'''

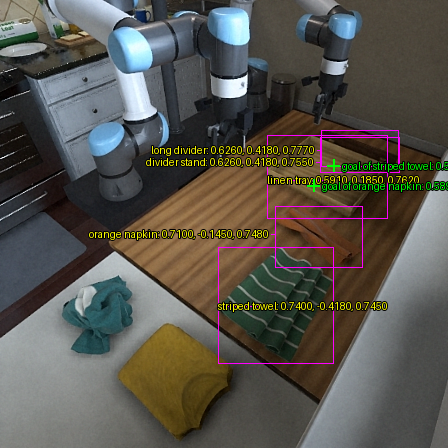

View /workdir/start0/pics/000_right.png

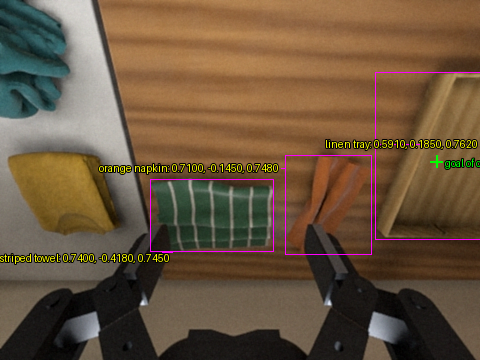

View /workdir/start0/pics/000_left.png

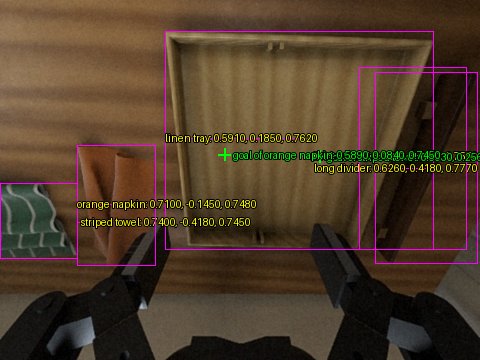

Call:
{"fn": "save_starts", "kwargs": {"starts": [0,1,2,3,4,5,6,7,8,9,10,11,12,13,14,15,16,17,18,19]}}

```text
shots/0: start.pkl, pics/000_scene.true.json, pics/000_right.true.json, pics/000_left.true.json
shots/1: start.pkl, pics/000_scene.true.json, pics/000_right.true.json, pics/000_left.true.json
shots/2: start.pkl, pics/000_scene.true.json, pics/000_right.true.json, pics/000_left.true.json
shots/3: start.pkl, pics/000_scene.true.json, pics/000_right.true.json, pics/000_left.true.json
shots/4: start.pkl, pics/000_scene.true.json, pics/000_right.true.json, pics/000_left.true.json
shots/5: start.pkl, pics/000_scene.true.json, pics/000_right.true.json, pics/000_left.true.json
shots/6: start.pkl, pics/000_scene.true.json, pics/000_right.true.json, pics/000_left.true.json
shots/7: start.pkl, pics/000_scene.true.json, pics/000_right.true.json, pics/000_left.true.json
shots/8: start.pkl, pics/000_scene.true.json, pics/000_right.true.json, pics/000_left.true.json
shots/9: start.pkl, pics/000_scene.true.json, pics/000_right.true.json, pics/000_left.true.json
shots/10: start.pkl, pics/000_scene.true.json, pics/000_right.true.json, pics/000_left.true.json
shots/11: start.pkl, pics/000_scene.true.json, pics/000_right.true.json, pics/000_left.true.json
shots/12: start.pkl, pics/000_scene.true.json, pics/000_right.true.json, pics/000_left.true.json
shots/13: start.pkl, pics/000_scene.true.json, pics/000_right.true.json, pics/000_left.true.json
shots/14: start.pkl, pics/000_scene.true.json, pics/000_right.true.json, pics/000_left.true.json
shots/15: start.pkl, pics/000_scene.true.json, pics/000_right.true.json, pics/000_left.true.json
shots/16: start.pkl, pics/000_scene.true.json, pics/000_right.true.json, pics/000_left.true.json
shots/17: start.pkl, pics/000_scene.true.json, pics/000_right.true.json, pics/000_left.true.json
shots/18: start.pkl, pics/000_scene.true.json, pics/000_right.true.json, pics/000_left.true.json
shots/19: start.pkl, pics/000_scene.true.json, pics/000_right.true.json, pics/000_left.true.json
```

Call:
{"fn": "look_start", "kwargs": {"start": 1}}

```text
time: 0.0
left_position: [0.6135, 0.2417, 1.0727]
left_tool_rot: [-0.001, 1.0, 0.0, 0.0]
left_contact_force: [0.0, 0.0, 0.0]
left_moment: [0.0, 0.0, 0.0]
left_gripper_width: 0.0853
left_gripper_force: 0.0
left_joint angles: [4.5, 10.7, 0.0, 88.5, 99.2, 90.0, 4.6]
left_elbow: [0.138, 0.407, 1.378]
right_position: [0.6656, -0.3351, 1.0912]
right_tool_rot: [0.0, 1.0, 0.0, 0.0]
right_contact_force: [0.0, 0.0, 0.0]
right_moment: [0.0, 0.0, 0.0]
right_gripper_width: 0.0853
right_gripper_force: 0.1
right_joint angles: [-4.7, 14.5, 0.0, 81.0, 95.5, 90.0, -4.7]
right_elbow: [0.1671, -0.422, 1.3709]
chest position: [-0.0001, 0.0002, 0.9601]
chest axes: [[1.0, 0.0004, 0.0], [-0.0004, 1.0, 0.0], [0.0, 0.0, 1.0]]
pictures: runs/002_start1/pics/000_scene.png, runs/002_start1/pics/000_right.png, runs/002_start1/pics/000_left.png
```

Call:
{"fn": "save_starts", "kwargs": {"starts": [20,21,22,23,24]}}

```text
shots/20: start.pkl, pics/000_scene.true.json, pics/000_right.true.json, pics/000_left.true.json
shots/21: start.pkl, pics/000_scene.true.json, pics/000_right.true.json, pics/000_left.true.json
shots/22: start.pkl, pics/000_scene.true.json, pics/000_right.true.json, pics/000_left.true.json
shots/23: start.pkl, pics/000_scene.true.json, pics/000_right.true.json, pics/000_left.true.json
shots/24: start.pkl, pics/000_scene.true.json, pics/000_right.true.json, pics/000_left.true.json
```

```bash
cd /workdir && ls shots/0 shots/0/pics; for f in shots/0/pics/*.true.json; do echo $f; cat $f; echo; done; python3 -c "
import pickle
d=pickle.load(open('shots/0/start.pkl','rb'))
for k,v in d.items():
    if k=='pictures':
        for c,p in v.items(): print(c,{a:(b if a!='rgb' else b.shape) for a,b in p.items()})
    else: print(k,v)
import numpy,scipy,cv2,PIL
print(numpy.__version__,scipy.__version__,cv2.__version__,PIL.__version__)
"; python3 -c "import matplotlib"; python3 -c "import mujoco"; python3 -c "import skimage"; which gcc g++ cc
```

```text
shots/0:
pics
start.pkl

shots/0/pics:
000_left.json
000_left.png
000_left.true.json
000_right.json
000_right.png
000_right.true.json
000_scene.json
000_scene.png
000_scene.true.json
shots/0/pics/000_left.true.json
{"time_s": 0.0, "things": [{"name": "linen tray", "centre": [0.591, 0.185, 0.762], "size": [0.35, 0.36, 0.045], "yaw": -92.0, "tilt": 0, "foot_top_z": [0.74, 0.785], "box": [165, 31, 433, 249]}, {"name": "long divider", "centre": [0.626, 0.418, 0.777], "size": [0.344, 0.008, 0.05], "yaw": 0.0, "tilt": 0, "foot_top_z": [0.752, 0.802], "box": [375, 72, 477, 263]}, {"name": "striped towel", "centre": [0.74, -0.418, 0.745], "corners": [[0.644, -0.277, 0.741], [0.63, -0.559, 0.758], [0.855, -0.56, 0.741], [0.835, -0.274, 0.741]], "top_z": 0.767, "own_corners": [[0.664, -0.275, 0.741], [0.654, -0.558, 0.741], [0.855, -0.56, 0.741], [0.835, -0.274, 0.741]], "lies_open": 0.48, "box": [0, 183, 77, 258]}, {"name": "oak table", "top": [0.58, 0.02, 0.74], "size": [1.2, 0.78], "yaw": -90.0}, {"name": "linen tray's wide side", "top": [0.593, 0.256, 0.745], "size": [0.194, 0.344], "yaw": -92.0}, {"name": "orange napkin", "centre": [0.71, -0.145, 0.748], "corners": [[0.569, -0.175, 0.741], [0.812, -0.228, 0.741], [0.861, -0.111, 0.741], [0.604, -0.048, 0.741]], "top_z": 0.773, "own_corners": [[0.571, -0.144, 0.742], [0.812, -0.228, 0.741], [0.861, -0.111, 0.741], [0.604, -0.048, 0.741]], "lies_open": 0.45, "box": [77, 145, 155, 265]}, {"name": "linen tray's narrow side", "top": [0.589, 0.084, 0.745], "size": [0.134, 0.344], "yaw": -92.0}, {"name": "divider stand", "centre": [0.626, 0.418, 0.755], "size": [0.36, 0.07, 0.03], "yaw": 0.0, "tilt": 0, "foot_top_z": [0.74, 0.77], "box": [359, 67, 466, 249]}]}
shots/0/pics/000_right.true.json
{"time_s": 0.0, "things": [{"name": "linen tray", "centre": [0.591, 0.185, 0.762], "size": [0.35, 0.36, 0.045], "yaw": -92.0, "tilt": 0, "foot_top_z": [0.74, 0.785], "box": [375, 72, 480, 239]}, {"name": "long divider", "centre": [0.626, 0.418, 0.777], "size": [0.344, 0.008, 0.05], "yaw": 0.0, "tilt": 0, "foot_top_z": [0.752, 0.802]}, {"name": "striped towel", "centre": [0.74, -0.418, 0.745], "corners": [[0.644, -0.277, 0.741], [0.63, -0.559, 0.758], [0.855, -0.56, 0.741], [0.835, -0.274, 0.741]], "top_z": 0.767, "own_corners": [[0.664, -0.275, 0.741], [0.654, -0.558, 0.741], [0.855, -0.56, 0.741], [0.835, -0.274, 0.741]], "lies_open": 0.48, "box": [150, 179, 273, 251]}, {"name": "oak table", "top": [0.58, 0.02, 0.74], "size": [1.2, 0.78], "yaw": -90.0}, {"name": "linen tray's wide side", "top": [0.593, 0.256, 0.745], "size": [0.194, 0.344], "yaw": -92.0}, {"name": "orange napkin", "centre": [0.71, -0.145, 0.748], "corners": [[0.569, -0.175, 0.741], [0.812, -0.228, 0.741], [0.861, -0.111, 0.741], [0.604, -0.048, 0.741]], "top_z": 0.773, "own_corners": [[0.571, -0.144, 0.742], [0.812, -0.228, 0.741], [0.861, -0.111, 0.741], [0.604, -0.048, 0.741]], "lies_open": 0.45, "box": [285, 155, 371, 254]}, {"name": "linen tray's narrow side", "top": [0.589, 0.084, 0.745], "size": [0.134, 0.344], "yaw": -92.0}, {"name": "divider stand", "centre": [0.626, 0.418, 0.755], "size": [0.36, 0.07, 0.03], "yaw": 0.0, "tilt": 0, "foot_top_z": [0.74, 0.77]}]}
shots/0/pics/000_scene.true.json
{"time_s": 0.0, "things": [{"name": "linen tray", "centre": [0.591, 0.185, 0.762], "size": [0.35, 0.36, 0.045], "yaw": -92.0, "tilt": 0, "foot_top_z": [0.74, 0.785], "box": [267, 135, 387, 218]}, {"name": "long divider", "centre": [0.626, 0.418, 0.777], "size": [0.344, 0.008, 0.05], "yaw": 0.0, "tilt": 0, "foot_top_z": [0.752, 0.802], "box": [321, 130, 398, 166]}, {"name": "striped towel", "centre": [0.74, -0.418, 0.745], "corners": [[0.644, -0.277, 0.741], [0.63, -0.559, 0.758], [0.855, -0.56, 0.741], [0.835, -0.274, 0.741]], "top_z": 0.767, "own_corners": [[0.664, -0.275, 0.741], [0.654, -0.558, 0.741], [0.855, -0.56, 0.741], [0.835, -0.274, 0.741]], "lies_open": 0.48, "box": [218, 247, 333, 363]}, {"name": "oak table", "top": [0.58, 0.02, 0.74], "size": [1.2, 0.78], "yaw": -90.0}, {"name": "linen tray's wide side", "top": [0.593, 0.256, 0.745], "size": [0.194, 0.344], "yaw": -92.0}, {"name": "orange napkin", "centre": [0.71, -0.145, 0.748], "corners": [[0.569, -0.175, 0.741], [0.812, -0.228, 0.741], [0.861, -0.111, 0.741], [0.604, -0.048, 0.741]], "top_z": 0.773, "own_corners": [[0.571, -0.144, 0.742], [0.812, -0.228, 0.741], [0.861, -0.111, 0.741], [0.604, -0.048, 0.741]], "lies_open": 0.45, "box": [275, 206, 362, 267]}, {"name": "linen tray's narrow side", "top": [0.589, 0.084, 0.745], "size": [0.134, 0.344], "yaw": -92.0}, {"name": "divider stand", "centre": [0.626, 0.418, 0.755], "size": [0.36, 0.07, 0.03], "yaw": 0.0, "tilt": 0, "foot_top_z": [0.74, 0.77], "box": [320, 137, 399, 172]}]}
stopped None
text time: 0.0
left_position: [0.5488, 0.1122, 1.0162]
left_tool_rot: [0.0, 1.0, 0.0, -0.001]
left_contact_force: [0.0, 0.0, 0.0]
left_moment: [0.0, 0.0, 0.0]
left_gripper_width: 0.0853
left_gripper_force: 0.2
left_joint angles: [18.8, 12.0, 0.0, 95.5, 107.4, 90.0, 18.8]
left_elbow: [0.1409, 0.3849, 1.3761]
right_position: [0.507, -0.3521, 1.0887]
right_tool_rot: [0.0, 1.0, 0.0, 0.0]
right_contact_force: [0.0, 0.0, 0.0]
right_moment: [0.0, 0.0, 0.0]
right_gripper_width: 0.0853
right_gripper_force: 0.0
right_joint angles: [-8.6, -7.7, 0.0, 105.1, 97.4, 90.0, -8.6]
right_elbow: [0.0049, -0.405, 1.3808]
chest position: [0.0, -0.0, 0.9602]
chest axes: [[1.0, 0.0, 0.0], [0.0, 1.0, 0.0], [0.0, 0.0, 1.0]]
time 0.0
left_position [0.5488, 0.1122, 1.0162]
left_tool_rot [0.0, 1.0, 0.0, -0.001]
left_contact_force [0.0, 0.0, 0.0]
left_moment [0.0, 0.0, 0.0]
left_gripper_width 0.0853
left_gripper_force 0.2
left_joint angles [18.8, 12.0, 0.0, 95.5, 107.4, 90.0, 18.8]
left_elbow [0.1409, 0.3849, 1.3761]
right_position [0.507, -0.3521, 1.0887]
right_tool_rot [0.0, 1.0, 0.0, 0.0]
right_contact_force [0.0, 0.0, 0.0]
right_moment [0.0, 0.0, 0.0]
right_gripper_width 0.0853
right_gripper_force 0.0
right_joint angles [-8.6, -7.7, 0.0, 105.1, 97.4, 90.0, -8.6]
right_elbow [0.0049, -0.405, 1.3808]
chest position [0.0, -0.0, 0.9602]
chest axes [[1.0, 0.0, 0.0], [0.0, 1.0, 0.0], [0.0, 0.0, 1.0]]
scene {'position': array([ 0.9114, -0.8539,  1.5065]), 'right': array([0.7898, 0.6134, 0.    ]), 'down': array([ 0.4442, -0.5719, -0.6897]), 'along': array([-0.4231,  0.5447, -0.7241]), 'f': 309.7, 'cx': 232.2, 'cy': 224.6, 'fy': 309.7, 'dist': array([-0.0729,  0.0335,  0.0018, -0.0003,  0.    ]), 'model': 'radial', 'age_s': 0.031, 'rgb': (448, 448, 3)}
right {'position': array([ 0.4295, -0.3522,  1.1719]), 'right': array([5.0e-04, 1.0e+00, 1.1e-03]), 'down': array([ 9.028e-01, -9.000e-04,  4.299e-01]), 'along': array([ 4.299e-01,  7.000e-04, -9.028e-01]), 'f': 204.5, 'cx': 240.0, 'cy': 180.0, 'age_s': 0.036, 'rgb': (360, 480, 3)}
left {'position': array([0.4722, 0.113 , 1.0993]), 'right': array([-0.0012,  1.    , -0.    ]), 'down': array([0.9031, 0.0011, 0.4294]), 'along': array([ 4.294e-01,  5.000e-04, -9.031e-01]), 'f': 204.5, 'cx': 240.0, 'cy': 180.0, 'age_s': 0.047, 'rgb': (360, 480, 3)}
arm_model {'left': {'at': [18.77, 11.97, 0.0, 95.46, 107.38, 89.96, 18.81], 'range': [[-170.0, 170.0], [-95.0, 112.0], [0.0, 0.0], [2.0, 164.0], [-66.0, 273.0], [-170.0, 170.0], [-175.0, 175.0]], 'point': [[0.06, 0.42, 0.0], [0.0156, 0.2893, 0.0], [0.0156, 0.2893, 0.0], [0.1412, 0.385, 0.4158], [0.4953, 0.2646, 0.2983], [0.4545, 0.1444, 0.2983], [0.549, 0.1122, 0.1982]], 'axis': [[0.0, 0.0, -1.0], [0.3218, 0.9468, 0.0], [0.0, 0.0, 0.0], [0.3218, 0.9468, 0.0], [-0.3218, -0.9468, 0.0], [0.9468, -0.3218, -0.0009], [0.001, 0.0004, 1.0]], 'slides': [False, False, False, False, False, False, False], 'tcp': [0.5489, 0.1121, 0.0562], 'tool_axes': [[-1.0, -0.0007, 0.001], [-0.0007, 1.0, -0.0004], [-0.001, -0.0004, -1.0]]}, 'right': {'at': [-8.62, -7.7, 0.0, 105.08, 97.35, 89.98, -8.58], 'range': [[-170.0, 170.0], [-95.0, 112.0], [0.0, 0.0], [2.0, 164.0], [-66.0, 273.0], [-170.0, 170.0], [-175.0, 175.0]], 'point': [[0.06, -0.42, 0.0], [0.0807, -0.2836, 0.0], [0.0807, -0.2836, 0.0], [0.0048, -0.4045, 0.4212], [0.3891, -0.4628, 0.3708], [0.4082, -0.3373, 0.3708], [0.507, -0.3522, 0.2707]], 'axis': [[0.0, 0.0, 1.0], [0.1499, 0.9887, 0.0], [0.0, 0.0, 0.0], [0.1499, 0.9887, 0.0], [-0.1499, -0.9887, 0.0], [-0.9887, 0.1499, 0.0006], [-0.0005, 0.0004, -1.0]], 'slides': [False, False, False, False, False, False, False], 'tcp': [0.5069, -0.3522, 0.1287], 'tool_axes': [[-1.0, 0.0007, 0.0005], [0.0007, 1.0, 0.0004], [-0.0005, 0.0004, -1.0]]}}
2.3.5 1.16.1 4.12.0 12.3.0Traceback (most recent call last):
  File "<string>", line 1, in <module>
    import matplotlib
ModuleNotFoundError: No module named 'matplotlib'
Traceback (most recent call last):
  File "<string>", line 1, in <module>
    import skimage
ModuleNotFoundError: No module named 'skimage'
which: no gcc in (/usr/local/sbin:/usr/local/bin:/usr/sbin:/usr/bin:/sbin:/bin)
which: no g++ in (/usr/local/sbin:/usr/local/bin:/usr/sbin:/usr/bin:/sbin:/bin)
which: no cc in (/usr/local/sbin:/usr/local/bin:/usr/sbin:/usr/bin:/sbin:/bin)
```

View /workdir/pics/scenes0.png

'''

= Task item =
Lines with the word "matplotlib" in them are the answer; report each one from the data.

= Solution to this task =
"; python3 -c "import matplotlib"; python3 -c "import mujoco"; python3 -c "import skimage"; which gcc g++ cc
    import matplotlib
ModuleNotFoundError: No module named 'matplotlib'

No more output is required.